Moore looks to restore wide receiver tradition at SU
Rob Moore remembers the play.
It was the pinnacle of his playing career. The pinnacle, as far as he’s concerned, of the recent history of Syracuse football.
He knew it was coming. The coaching staff, led by head coach Dick MacPherson, had decided what would happen in the days leading up to SU’s game against Penn State in 1987.
Then it came. On the Orangemen’s first offensive play from scrimmage, Moore lined up far right. He went deep. And quarterback Don McPherson hit him in stride, leading to an 80-yard touchdown pass that was the start of a 48-21 rout over the Nittany Lions, part of an undefeated 11-0-1 season that culminated in a Sugar Bowl tie against Auburn.
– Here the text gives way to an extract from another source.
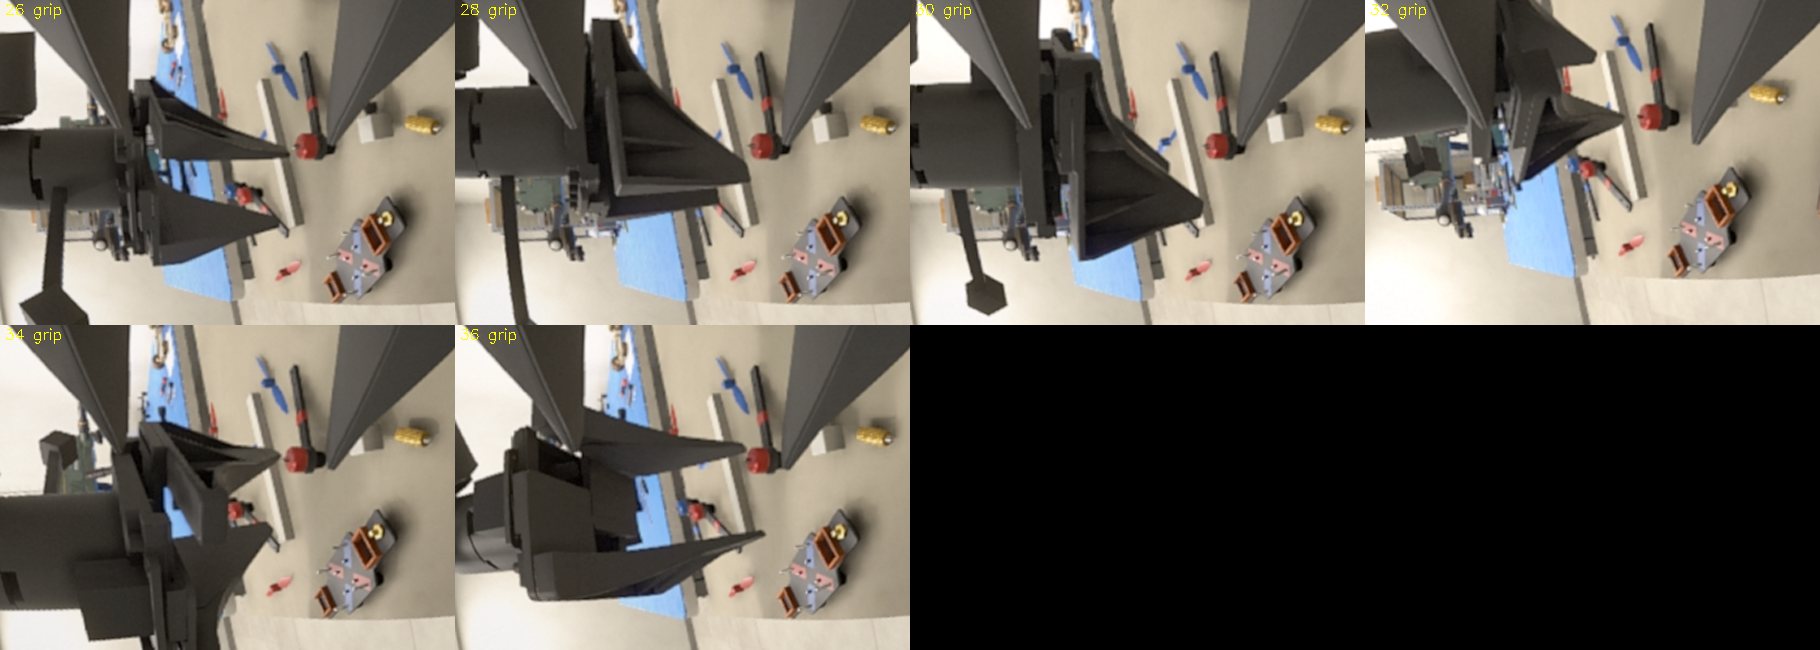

‘I think it was our entrance into mainstream sports media,’ Moore said. ‘People said, ‘Oh, this team might be worth watching on television.’ When you can beat a team like Penn State on national TV in the fashion that we beat them, I think that gives your program a lot of momentum.’
This is where Moore, a Syracuse alumnus who was hired in January as the new wide receivers coach in Doug Marrone’s staff, wants to take his alma mater this time around.
His job, he said — a ‘dream’ one from which he keeps thinking someone will pinch and awaken him — is to build up that foundation once again. To form the nucleus that he thinks will lead his alma mater back to those glory days.
‘When you look at 1987,’ Moore said, ‘there really was a series of years before that helped build that momentum and get that team to a point where it could really compete against teams like Penn State.’
And that’s where Moore wants to take the receivers he now coaches. Back to the days of explosiveness. Back to the days of pride. Back to the pinnacle days of Syracuse football.
Marrone has emphasized Syracuse roots in his regime as head coach thus far. Including himself and Moore, seven members of the coaching staff are now SU alumni.
And Moore’s roots were something his new receivers bought into immediately. As soon as he found out about Moore’s hire, rising junior Marcus Sales saw that Moore was a Syracuse graduate. Sales said it gave Moore ‘instant credibility’ in his eyes.
‘I knew he was a really good player at SU,’ Sales said. ‘I knew he played a lot of years in the (NFL). I just knew we were going to have a lot to learn from him.’
Moore integrates each aspect of his coaching style with something he learned during his playing days at SU. In practice, Moore harps on his receivers’ every move. After practice, he gathers his receivers into a group huddle as other positions walk off the field, telling them what they did right and wrong on the day.
And during the week, he gathers his unit together for receiver-only film sessions. Sales said he shows them some of his old highlight clips, clips from which they learn new techniques or routes — like that 80-yard touchdown catch. All coaching techniques he developed from his days as a receiver at SU and with the NFL’s New York Jets and Arizona Cardinals.
It’s something that’s made rising sophomore receiver Alec Lemon believe again. He feels the receiving core is more of a unit now than it ever was last year.
‘We’ve come together,’ Lemon said. ‘We feel comfortable with each other. And it’ll just progress more as we keep working together.’
And of course, there’s that play that makes Lemon believe. Sales has seen the play, too. They’ve all seen the play during those midweek regular film sessions.
If the group can do anything like that again, Sales will know that Moore has accomplished his goal. In time, Sales hopes Moore’s showing those deep-route highlight clips of him.
‘Man, I’ve seen that play against Penn State,’ Sales said. ‘If I can do that or one of us can do that, I’ll know we’re good.’